Monday, November 10, 2008

The advantage of being tall

It is well known that tall people have more success on the labor market, see for example T. Paul Schultz. The big question is whether this is due to discimination, say, because tall people are considered more beautiful, or because being tall is a signal of other positive characteristics. Schultz, for example, has highlighted that being tall is a sign of health.

The articles of Anne Case and Christina Paxson in the Journal of Political Economy and the American Economic Review detail how tall people have actually more cognitive abilities. It is not because the air is better higher up, it has to do, they demonstrate, with the fact that children that are taller at age 3, before school had any influence, already show better cognitive skills. Jere Behrman and Mark Rosenzweig also demonstrated that higher birth weights lead to better school attainment. This just reinforces the point that James Heckman has been pushing so hard, that schooling and labor market outcomes are to a large extend determined even before children are going to school.

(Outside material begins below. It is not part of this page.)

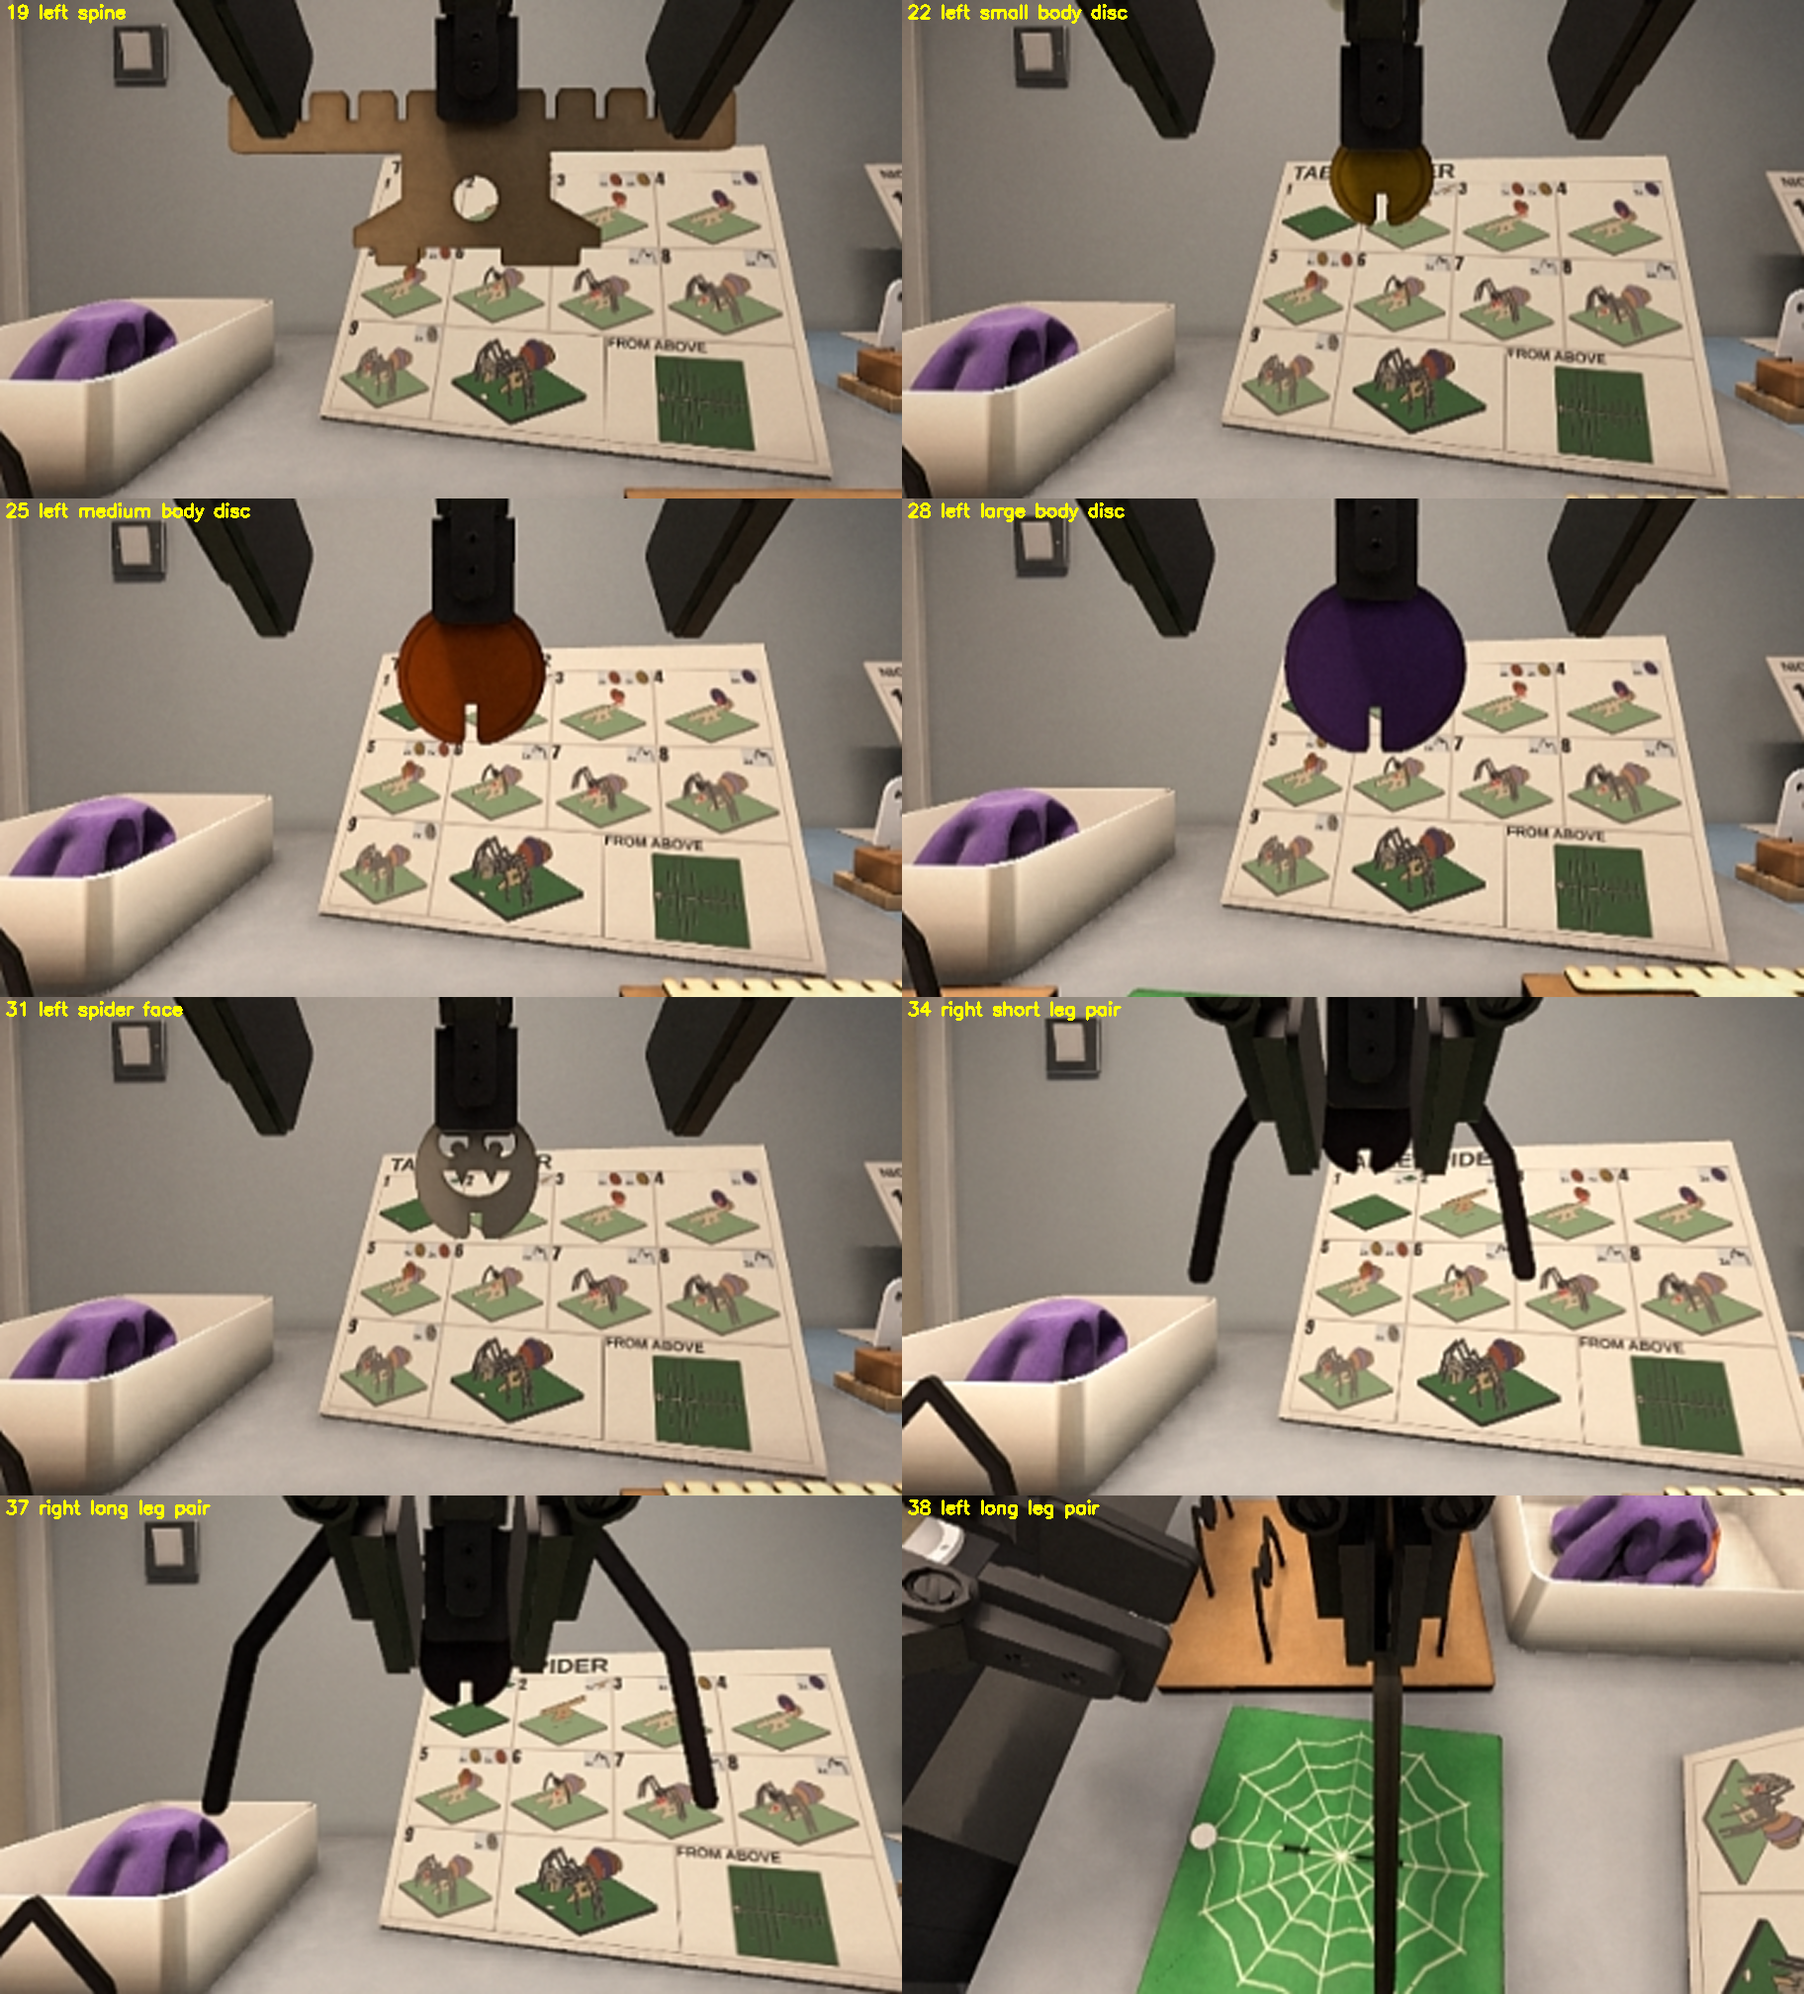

In economies where nutrition is more important for developmental issues, Carl-Johan Dalgaard and Holger Strulik show with an intriguing biologically micro-founded model that tall people have distinct labor market advantages: They have higher wages and are less unemployed. It is, however, not clear whether this can translate to an economy with little food security issues.

What prompted me to write about this? Reading about tall people being upset at so-called discrimination in some airlines. Indeed, some of the latter are charging a fee for the priviledge of sitting in the front row or on an exit row where the legroom is larger. Tall people view this as a tax against them. In fact, one should tax them, as shown by Tomer Blumkin, Yoram Margalioth and Efraim Sadka, and as such tax does not exist, they should count themselves lucky. And by the way, if tall people need those seats so badly, why would they not pay for them? And if they are more expensive, they are less likely to be taken by short people.